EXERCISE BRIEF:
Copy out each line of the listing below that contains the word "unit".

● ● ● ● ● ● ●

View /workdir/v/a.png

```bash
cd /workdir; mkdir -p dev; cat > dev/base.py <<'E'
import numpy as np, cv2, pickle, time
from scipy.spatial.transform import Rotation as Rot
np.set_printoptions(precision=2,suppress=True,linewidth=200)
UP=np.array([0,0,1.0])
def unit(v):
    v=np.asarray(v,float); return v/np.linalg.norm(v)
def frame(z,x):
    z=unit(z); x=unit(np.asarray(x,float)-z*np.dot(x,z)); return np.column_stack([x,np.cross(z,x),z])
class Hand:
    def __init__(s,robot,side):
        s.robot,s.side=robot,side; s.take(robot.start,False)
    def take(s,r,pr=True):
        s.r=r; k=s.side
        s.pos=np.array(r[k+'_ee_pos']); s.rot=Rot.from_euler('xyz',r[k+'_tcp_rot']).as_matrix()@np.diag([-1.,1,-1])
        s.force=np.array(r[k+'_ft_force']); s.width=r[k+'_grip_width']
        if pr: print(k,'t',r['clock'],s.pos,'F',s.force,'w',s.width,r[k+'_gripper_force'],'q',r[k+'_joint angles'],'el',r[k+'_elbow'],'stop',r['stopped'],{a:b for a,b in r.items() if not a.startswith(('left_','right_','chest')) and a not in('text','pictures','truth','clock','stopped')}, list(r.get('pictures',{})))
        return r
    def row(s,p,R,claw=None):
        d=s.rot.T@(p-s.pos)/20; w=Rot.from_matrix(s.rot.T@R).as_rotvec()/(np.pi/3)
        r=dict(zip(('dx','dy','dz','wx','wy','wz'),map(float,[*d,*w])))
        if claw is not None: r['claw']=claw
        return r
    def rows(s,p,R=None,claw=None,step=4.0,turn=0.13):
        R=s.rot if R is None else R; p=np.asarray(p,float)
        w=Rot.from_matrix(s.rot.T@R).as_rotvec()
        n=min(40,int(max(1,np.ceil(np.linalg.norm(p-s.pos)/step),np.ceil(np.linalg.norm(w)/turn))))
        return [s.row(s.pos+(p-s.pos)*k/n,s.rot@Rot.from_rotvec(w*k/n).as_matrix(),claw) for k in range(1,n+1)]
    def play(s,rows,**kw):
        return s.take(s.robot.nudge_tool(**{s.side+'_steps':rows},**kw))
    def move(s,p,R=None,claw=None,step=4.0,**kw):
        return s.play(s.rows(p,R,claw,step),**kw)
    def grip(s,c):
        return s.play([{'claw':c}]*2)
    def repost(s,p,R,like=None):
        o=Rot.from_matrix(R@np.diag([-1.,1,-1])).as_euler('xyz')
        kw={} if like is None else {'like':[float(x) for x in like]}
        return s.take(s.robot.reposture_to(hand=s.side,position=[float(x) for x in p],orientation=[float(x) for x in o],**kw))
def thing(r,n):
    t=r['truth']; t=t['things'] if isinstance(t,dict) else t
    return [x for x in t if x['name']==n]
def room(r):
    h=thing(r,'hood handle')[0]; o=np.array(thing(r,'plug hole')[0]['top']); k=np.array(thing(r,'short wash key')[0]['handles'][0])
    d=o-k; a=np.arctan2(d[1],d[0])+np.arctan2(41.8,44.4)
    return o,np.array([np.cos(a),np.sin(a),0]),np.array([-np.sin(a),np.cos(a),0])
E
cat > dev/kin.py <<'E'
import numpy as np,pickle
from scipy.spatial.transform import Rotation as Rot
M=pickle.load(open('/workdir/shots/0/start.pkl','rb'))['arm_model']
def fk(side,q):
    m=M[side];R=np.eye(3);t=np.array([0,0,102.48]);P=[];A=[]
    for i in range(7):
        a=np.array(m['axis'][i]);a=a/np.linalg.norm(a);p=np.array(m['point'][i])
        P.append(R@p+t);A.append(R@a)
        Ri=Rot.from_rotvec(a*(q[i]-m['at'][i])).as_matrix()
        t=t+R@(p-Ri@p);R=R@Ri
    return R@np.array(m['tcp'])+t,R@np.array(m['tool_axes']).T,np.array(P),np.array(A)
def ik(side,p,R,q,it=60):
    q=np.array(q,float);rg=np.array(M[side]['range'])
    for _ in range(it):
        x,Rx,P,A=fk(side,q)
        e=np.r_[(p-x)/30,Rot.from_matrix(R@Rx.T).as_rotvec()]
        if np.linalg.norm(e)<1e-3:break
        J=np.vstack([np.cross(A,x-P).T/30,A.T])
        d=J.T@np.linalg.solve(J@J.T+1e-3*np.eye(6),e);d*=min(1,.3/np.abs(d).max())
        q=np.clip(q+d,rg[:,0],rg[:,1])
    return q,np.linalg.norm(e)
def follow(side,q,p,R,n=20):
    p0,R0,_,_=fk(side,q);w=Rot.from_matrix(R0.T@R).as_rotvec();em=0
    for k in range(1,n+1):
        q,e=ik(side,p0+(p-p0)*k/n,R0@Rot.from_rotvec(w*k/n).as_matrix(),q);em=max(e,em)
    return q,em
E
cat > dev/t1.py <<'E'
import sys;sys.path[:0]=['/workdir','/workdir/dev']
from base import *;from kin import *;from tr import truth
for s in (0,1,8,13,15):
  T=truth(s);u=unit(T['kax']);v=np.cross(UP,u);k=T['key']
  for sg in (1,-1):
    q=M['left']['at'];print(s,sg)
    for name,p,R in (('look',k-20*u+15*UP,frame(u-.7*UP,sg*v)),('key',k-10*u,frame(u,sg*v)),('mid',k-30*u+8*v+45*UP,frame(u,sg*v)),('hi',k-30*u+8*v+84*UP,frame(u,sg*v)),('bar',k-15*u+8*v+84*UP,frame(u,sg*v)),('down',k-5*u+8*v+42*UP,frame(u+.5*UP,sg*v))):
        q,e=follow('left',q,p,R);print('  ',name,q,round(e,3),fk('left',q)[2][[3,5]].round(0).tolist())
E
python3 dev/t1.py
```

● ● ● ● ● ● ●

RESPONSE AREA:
def unit(v):
    z=unit(z); x=unit(np.asarray(x,float)-z*np.dot(x,z)); return np.column_stack([x,np.cross(z,x),z])
  T=truth(s);u=unit(T['kax']);v=np.cross(UP,u);k=T['key']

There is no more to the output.